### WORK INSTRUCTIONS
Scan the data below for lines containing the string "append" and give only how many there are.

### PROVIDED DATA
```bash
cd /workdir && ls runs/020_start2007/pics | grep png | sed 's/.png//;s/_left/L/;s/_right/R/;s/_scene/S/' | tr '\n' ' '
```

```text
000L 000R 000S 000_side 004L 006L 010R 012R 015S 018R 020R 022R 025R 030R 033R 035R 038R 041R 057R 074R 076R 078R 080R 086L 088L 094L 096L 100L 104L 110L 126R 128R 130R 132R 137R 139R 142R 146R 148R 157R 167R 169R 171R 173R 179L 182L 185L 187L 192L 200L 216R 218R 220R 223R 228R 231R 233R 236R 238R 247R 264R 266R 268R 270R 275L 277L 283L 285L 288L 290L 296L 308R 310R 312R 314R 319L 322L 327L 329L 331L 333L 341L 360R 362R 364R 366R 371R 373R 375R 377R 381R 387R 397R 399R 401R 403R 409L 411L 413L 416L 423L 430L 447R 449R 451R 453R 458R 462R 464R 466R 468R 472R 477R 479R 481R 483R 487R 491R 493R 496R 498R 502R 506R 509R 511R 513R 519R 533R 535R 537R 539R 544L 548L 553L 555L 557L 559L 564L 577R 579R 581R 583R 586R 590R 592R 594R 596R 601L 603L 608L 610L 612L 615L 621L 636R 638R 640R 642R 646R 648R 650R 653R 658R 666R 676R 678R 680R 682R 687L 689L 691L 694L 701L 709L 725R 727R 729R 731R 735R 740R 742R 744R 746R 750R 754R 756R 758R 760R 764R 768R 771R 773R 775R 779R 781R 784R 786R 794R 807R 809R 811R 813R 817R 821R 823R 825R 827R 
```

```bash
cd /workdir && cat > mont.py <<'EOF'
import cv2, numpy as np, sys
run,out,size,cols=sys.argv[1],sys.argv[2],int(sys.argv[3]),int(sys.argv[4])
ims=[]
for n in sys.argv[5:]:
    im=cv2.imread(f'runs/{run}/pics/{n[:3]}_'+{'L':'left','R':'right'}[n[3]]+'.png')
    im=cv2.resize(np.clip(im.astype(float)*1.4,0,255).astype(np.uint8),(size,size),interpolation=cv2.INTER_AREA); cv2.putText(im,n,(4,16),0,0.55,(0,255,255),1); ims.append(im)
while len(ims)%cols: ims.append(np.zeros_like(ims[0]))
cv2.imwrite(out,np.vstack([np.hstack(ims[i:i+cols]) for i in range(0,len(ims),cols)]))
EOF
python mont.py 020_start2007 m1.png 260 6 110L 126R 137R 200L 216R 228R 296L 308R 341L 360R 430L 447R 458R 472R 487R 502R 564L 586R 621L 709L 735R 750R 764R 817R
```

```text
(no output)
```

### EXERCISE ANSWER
2